Error Code P0658 (Actuator Supply Voltage A Circuit Low) is active when the ECM or TCM has detected a low voltage situation within the actuator supply voltage “A” circuit

Common Symptoms

When this code appears you can expect poor overall drivability for the vehicle. Other common symptoms include:

  • Lack of torque
  • Poor shifting
  • Limited power output
  • Poor fuel mileage
  • Stuck in gear
  • Poor fuel mileage
  • Abnormal engine revving/speeds

Possible Causes

Open or shorted circuit is the most common cause of this code. Other common causes include:

  • Open or shorted circuit between two interlacing supporting control modules
  • Open or shorted circuit between engine sensors and PCM
  • Disconnected ground wire running to a control module
  • Internal malfunction in the PCM
  • Water intrusion
  • Short to power
  • Broken/melted connector(s)

General electrical problem such as wrong battery, charging system issue, etc.

How to Check

As with most trouble codes, the first step in diagnosing this code is searching the TSB (technical service bulletin) for known issues with the specific vehicle.

Advanced diagnostic steps are vehicle specific, and usually, require advanced equipment and the right knowledge to be performed accurately. This entry will talk about the basic steps, but make sure you refer to the TSB for the specific year, make, model, and powertrain configuration for the specific guide.

Step 1

Start by clearing the codes with the scanner and take the vehicle for a test drive to see if the code comes back. If the code comes back, locate the right circuit/harness that you must work with, check it for signs of damages. This could be routed under the vehicle where road debris, dirt, ice, etc., can cause damages. Any open or chafed wires must be repaired.

It’s also a good idea to check the connectors involved. Disconnect and inspect the pins, look for signs of damage such as bent ones, as these could cause electrical issues. Sometimes high resistance within a circuit can cause excessive heat that can burn through the insulation. If you find a damage, then there’s a good sign it’s what is causing the problem.

Note: Make sure you solder and shrink wrap any damaged wires, especially those that are subjected to elements. Replace connectors with OEM to ensure proper electrical connections.

Step 2

Use the service information to look for the actuator. These can be externally accessed.
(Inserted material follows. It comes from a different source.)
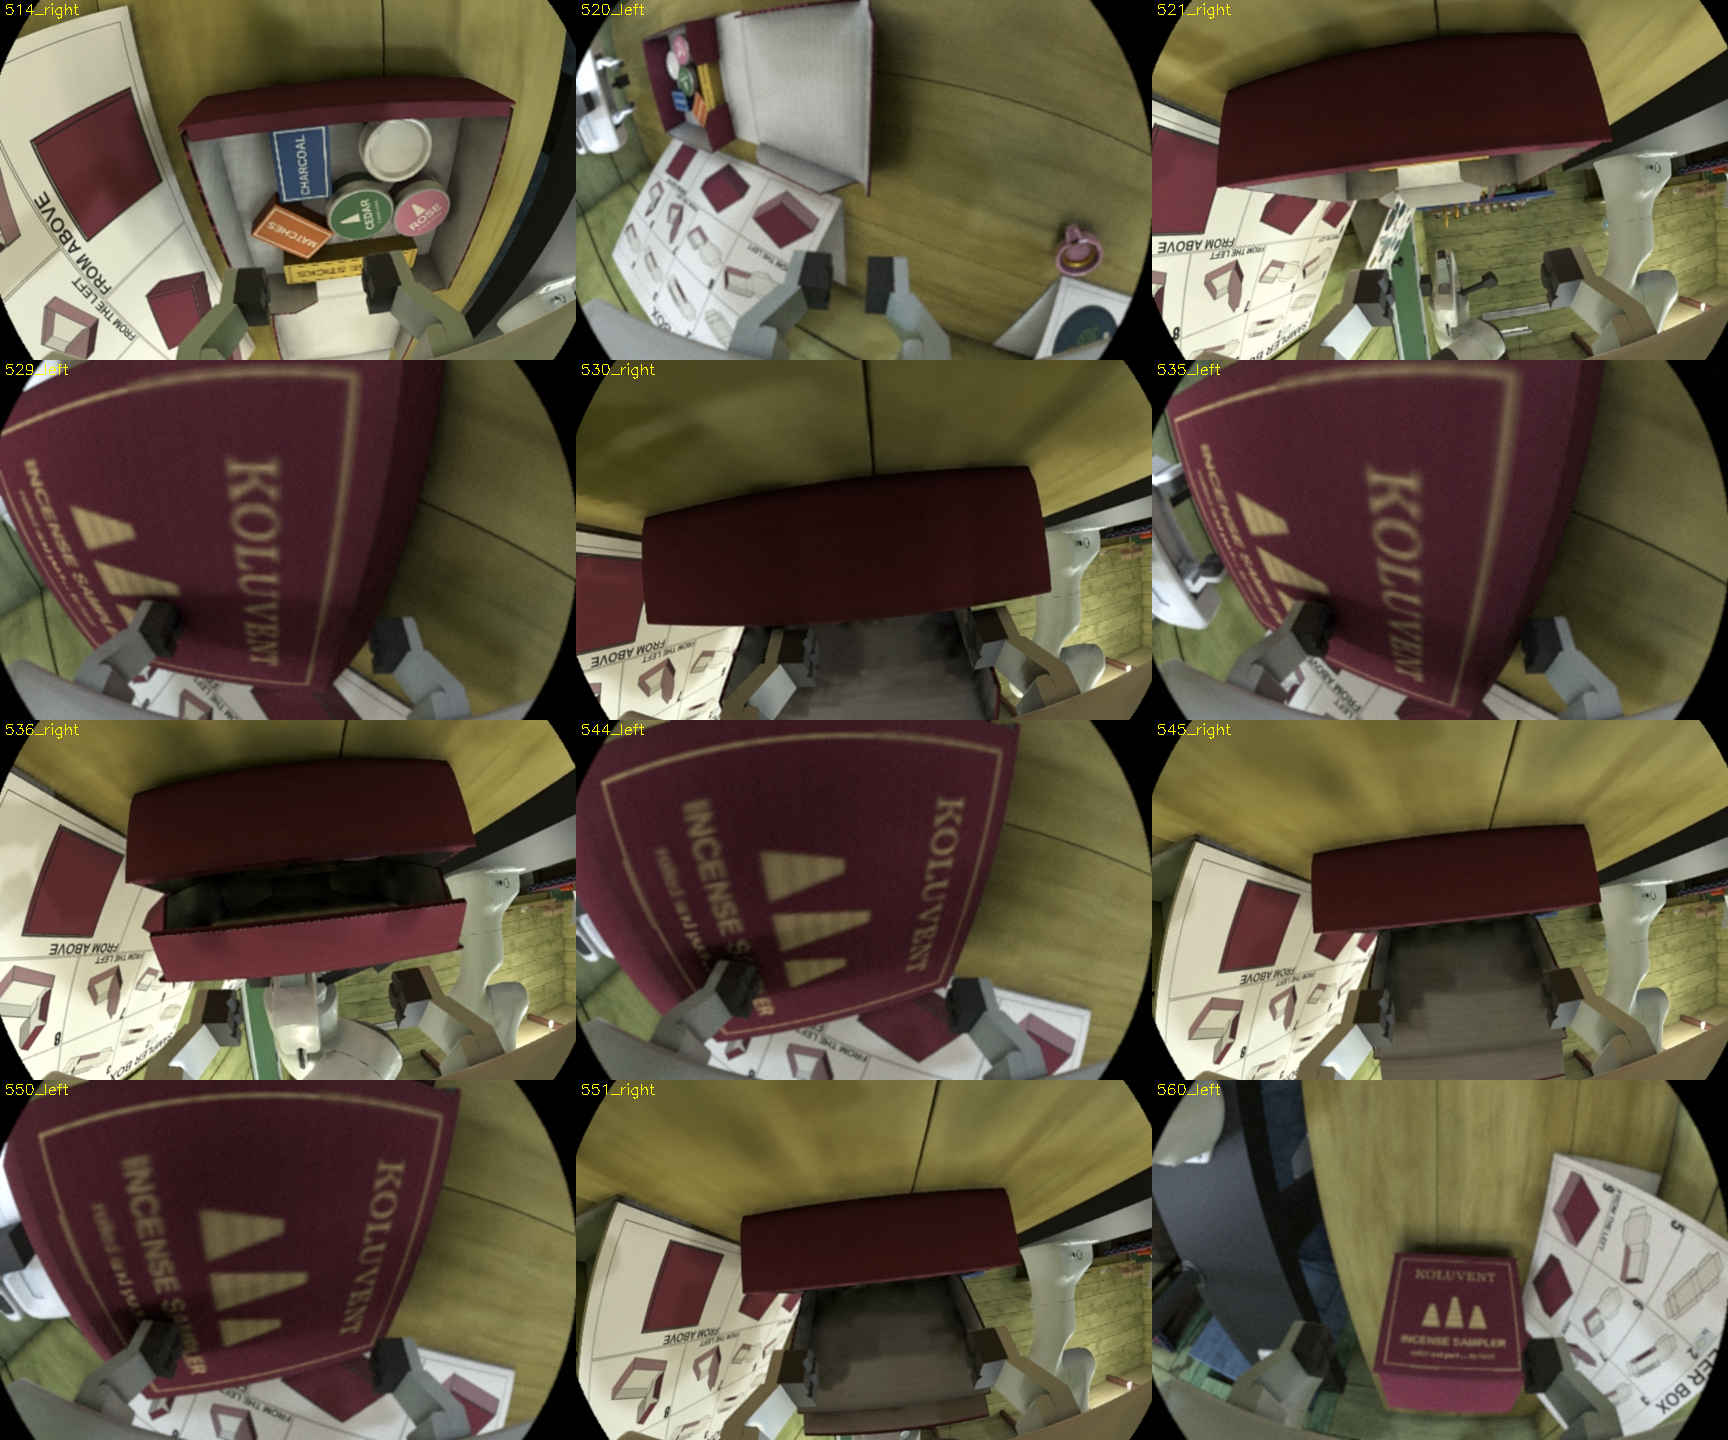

If so, in your case, you could verify the integrity of the actuator itself. Desired values for the test vary significantly, so make sure your multimeter and service manual are ready. Avoid unnecessary damages to the connections by using the right test pin connectors. If the recorded values are outside the desired ones, the sensor can be deemed defective and must be replaced with a new one.

Step 3

Inspect your PCM and TCM, look for signs of damage. They are usually located where water intrusion is susceptible, which could lead to corrosion. If you see any green powder, then that’s a red flag for damage. In this case, you should see a qualified technician to a more thorough diagnosis of your vehicle.

How to Fix

Depending on your diagnosis, common repairs for this code include:

  • Repair or replacement of damaged wires and other electrical components
  • Repair or replacement of PCM wiring harness
  • Replacement of damaged sensor
  • Securing and tightening PCM connectors and ground wires
  • Replacement or reprogramming of PCM

This article is strictly for information purposes only, and the technical data and service bulletins for your specific vehicle should always take precedence.

Note that, the severity of the problem varies greatly; it’s entirely possible for a vehicle with this code to not have any noticeable symptoms. Most vehicles, however, will experience symptoms severe enough to keep the vehicle from starting. Also, even if the vehicle could run, it’s crucial to have this code addressed as soon as possible to minimize the risk of further damage.

Also, there are times where other trouble codes are set off when Error Code P0658 is detected. If multiple codes are present, then the P0658 must be addressed and fixed first, as other codes may simply be a symptom of it. If the diagnosis shows the PCM and other control modules must be replaced, then it must be reprogrammed as well.